We were always a family of five. Maybe it was because I was the lonely, only child that grew up deep in the mountains. So I loved having my big, busy family. I was never a mom that wanted a mother’s day out, or daycare, or vacations without kids. I loved the chaos, the fighting, the lollipops stuck to my clothes. When the kids were small, once a week my parents would watch them while we went to dinner. We ended out spending the evening talking about the kids, wondering what they were doing, and picking up some little plastic toy for when we walked in. There was no better feeling than walking in the door and having three little bodies launch into our arms, explaining different tortures they had done to Mimi that night and wondering what goodies we had brought.
Vacations were the same way. Five of us would squeeze in the car to drive for miles while fighting over the portable TV, fighting over who was taking up too much room in back, and hollering that they couldn’t wait one more mile for a bathroom. As I contemplated jumping out of a moving vehicle, I knew, in my heart, this was as good as it got.
So last week we had to go out of town. We thought we would take an extra few days and make a mini-vacation out of it. But my oldest couldn’t go. Realizing we are now in a time of grown children, we decided to go with just the four of us. My oldest said he would go with us next time.
The four of us piled in the car and headed out. But the car felt empty. Because we weren’t five, we didn’t need to pile stuff on the roof. Because we were four, no one got squeezed in the very back seat. And because we were four, our bathroom breaks were cut down by twenty percent. It felt downright wrong.

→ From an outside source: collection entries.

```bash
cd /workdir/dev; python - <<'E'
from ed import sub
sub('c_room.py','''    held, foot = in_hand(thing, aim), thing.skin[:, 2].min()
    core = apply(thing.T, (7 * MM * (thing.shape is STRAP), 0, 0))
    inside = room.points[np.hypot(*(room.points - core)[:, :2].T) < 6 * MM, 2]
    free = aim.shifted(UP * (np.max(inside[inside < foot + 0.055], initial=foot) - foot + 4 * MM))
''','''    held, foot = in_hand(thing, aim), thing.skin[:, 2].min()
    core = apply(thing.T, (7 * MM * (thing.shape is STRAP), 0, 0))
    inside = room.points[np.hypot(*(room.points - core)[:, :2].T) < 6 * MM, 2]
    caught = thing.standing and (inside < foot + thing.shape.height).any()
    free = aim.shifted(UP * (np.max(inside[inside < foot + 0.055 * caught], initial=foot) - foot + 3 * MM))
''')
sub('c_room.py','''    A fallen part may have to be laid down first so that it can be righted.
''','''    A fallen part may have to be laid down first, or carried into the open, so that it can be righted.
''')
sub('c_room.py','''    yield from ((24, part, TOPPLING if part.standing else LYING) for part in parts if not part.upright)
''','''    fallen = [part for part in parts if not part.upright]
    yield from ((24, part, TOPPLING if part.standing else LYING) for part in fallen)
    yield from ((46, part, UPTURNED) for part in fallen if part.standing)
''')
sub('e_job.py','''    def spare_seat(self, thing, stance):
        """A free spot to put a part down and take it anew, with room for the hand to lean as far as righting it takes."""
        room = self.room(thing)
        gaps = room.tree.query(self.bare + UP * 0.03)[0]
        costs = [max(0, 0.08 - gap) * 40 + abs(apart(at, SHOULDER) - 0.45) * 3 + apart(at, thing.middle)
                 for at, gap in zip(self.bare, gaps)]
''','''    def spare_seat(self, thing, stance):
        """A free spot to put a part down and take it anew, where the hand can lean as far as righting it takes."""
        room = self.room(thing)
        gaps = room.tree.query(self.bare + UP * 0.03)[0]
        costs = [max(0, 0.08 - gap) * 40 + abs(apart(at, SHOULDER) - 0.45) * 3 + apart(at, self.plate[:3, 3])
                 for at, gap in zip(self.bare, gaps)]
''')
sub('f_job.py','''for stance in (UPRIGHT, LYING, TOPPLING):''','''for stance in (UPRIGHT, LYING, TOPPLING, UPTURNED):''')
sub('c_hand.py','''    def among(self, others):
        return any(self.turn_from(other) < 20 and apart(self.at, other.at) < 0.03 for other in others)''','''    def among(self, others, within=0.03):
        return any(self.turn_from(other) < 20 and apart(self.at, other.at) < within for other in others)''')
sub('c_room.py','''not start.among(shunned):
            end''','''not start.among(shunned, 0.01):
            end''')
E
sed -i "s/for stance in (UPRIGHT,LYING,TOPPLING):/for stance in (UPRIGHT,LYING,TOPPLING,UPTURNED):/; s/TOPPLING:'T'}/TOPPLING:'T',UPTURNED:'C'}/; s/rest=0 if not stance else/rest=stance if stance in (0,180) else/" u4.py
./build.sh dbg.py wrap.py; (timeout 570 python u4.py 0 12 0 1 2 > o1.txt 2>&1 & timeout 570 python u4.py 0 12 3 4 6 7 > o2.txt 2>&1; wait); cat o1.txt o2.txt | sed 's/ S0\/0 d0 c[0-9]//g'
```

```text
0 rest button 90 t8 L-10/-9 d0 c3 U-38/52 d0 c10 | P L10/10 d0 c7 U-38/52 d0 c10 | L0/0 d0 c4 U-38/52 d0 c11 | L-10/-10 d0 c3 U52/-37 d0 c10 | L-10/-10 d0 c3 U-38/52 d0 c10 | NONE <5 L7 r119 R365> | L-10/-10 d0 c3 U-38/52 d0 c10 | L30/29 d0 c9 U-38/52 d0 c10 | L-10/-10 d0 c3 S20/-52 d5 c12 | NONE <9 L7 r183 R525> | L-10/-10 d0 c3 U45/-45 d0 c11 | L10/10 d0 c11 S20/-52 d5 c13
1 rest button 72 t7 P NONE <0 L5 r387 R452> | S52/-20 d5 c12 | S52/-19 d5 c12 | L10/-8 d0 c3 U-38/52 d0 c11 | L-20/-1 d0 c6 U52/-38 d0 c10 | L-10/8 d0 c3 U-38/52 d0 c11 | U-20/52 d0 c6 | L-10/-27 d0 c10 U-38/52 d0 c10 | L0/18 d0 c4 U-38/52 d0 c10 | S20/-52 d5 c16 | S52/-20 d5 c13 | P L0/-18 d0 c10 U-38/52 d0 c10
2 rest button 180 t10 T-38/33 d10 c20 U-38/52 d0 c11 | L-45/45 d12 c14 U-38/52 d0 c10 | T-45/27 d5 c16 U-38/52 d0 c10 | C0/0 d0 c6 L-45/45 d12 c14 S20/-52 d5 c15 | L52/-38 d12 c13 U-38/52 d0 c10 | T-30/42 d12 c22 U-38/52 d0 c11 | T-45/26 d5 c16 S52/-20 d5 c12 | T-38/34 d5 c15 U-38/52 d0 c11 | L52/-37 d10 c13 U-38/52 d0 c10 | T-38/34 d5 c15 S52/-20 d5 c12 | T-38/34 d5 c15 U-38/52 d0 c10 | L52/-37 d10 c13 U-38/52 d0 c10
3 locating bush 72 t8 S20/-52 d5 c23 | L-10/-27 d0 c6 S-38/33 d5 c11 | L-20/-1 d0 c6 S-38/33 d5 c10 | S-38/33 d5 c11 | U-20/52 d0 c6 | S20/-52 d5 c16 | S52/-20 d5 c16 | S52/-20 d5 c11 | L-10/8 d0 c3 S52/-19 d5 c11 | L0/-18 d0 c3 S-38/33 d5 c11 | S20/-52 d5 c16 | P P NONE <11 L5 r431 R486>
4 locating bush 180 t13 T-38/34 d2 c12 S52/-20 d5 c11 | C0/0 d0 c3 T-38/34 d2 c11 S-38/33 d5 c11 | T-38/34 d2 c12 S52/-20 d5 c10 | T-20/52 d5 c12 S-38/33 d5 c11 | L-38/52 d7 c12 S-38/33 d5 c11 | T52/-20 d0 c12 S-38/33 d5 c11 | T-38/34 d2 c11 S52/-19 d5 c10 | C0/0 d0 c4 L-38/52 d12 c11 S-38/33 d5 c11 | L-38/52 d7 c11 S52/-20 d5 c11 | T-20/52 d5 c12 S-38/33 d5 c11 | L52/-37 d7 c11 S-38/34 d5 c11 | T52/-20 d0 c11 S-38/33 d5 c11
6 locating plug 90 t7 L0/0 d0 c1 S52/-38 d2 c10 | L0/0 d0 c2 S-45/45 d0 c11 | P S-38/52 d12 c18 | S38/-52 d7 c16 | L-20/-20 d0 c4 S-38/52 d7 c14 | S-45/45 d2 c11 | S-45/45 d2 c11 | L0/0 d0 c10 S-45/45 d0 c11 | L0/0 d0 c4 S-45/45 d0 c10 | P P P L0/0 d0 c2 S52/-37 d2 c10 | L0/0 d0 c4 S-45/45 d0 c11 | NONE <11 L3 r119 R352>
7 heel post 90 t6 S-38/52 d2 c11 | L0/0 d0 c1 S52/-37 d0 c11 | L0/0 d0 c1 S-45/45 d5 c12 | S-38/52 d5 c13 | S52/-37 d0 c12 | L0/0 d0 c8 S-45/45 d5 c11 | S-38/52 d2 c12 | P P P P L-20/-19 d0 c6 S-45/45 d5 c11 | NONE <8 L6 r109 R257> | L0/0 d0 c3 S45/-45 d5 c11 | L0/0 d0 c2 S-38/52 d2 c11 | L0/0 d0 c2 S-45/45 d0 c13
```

My younger son was forced to torture me because he missed his brother. For 400 miles, I was the one to take the twisted arms and pulled hair. My daughter got twice the remarks that she was ugly and dumb because he didn’t have his big brother to insult. And as she nursed her bruised ego and I nursed my sore arm, we all felt so empty without Charley.
We went to the beach for the day, but my son had no one to drown and no one to rub sand in their face. He tried it out on his sister, but it just wasn’t the same. She posed no threat of retaliation with bodily harm. She just hollered and then he had to deal with Dad. My husband retaliated with groundings and confiscated keys. Not the same as getting chased down the beach and having his face shoved in the sand. How we missed Charley.
Too sad with only four of us, we headed home a day early and couldn’t wait to see how we had been missed, too. I knew that we would enter the driveway to big hugs, a cake, a brass band, and the Mormon Tabernacle Choir.
We pulled in and noticed his truck was not there. Not to worry, I thought, he’s out getting the brass band. He had to have missed us, too. We unloaded the car, and still no Charley. Maybe he was out getting fireworks to herald our homecoming. We unpacked our stuff, ordered pizza, and went to bed. No Charley. I fell asleep on the couch waiting for the brass band who surely must have gotten lost and was playing for a mistaken family in Dogwood.
Around midnight a smiling son walked in the door, gave me a hug, and plopped down in the chair. I asked where he’d been. He said he and the girlfriend had gone to dinner, to a movie, hung out with friends. They had a good time. I stared at him. "Glad you missed me so much. Where is the brass band?"
Looking at me like I was crazy, he yawned, and headed to bed. I stared at the empty chai
r, and remembered the days of entering the house to squeals of delight. I guess time has passed and my children have grown tall and strong and independent. Isn’t that what I wanted to happen? But I still hear the echoes of the squeals. And I really would have liked the brass band.